この日は式に先立ち、事故発生時刻の午前9時18分に、JR西日本の長谷川一明社長らが、電車の衝突跡が残る現場マンションの遺構に向かって黙禱(もくとう)した。
9時50分から始まったJR西主催の式には244人が参列した。長谷川社長は「お詫(わ)びと追悼のことば」として、「この事故を風化させることはない。『組織全体で安全を確保する仕組み』『安全最優先の風土』の構築に向けた取り組みを積み重ねてきたが、さらに高い水準を目指す必要がある。安全性向上の取り組みを一歩一歩着実に進めていく」と述べた。中山展宏国土交通副大臣も参列した。式の模様は遺族らに向けてオンライン中継された。

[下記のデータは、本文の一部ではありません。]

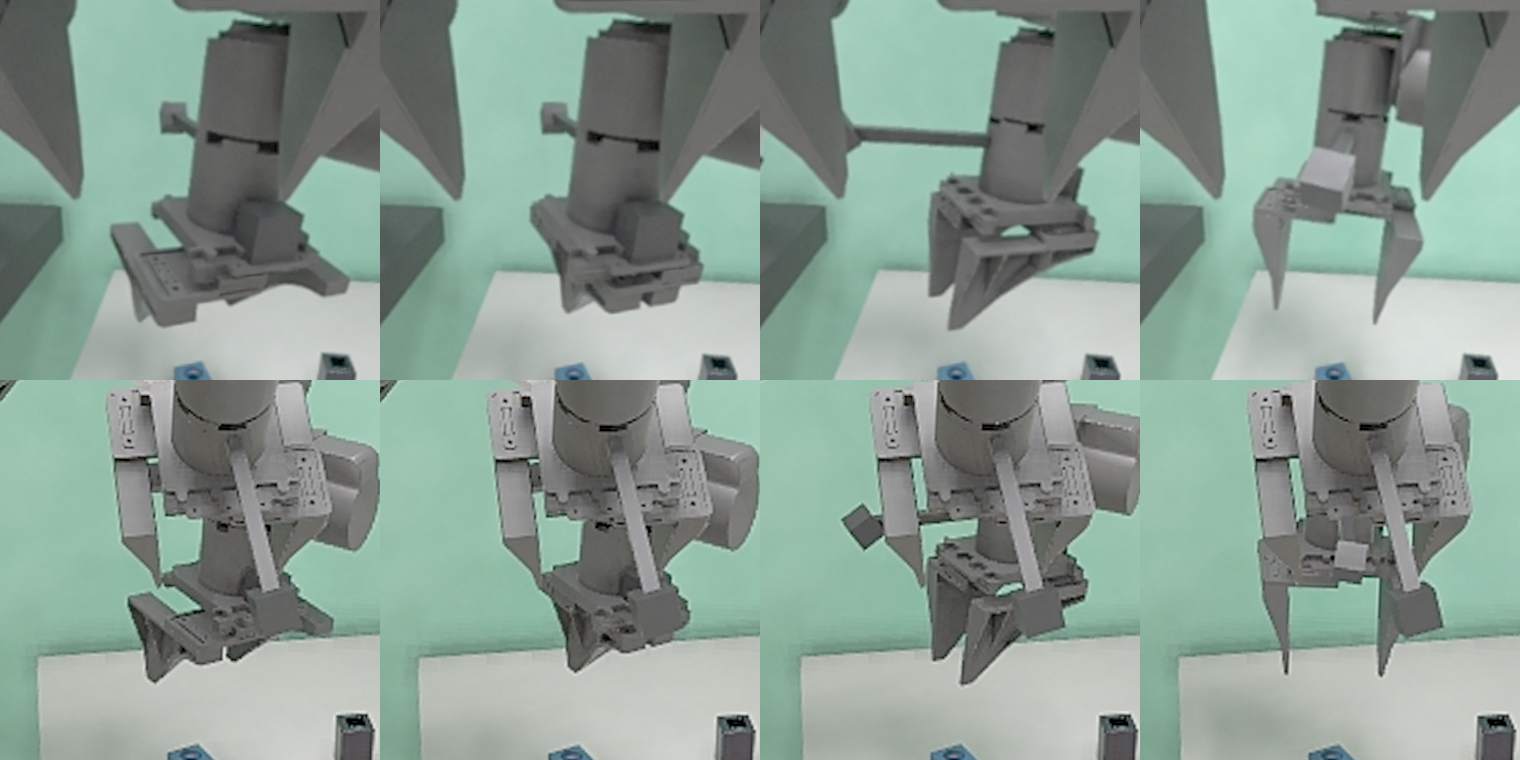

長男の吉崇さん(当時31)を亡くした菅尾美鈴さん(73)=神戸市東灘区=は式に参列した。式が中止された昨年も、どうしても手を合わせたくて現場に来ていたという。「何年経ってもあの日のことがよみがえる。今でも信じられない気持ちです」と話した。
「祈りの杜」は快速電車が衝突した9階建てマンションの一帯に18年に開設され、19年から追悼慰霊式はここで営まれている。マンションは1~4階が階段状に残されている。
今年は一般献花の時間もあり、25日午後5時半~6時半に「祈りの杜」で受け付ける。(松永和彦、岩本修弥)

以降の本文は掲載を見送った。